Great businesses are founded on great partnerships. But great businesses can also be destroyed by bad partnerships.
These entrepreneurs—and members of The Oracles—share their hard-won wisdom about what to watch out for before joining forces with a business partner.

1. Trust your gut and get it on paper.
All of my success has come from successful partnerships: co-authoring the Chicken Soup for the Soul series with Mark Victor Hansen; The Success Principles with Janet Switzer; and managing my companies with Patty Aubery and Russ Kamalski. My top two criteria for partnering are: One, I must like them and trust the person. Two, they have to bring something to the table that I cannot myself provide. Liking them and trusting them are subjective things, but I’ve learned to trust my gut. If anything doesn’t feel right, I don’t proceed.

One of the biggest mistakes you can make when partnering is not sufficiently clarifying each other’s roles, boundaries, compensation, and exit strategies and then documenting them on paper. While it’s important to trust each other, it’s also important to ensure you are clearly on the same page before you start. People often have different understandings and interpretations if they are not codified in writing. — Jack Canfield, co-creator of the billion-dollar Chicken Soup for the Soul franchise, author of the NYT bestseller The Success Principles, and CEO of The Canfield Training Group

2. Know the partner for at least a year.
Before entering a business partnership, my top criterion is to ideally know someone for at least one year. (Some psychology and scientific studies say that people truly show who they are after one year.)
It’s like dating—you have to date before you get married. A business partnership is a marriage. So you need some short-term “dating projects” in business. Become good at reading people and back it up with references. If projects don’t work out, you move on. It’s like choosing not to see someone after three dates: you haven’t made a long-term commitment and will be OK.

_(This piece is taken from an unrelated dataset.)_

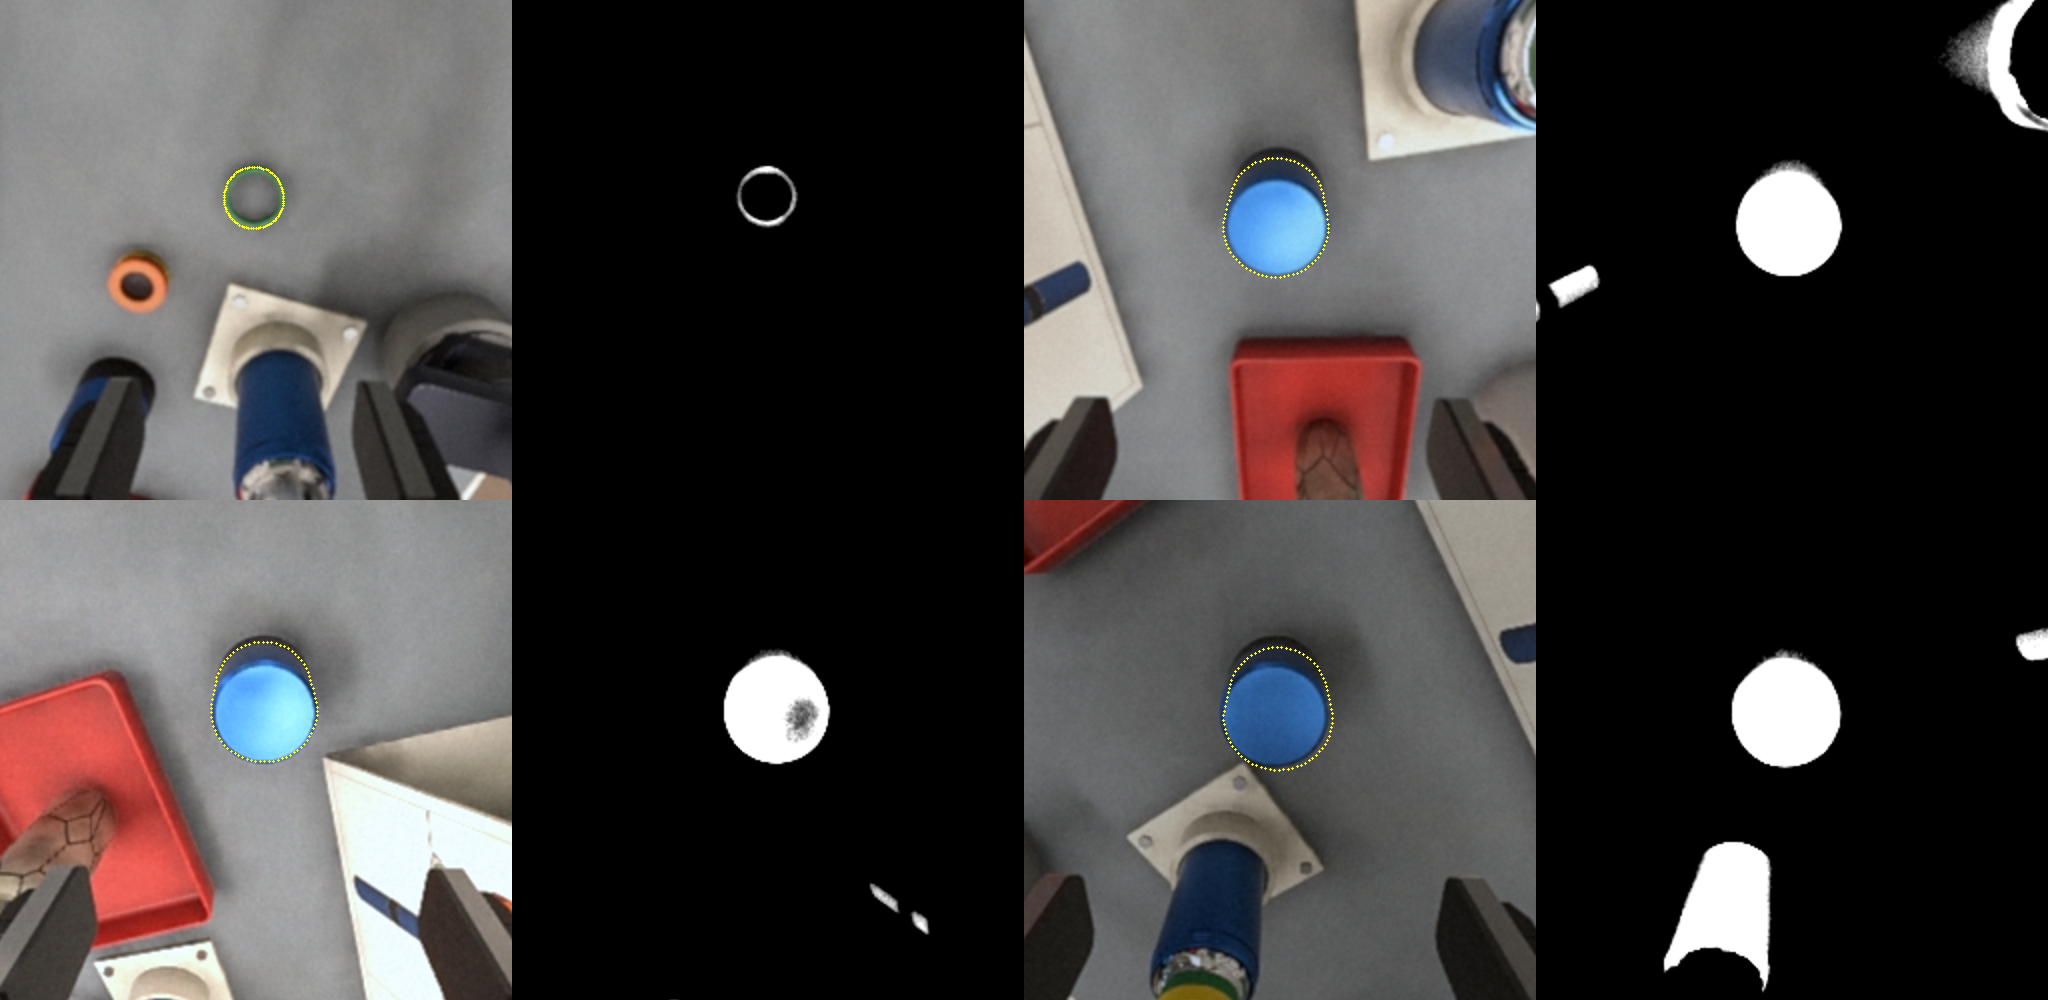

The biggest mistake you can make in partnering is going into it too quickly. Make sure you outline the responsibilities of each partner. Otherwise, you might get stuck doing all the work.
In the operating agreement, write out the partner’s responsibilities, your rights and the exit strategy. Something like, “You’ll work approximately 30 hours doing A, B, C, and five hours doing Z.” The more clear you are, the less likely it is to fail. —Tai Lopez, investor and advisor to many multimillion-dollar businesses who has built an eight-figure online empire; connect with Tai on Facebook or Snapchat

3. Use math, but don’t forget the fun.
Partnerships can be wonderful, but also can become your worst nightmare. Use math to decide on the right partners. That’s right, math. If one plus one equals two, that’s not the right partnership for you. One plus one must equal three! A partnership must be more than the sum of its parts; otherwise, you’d just as well outsource different parts of your business.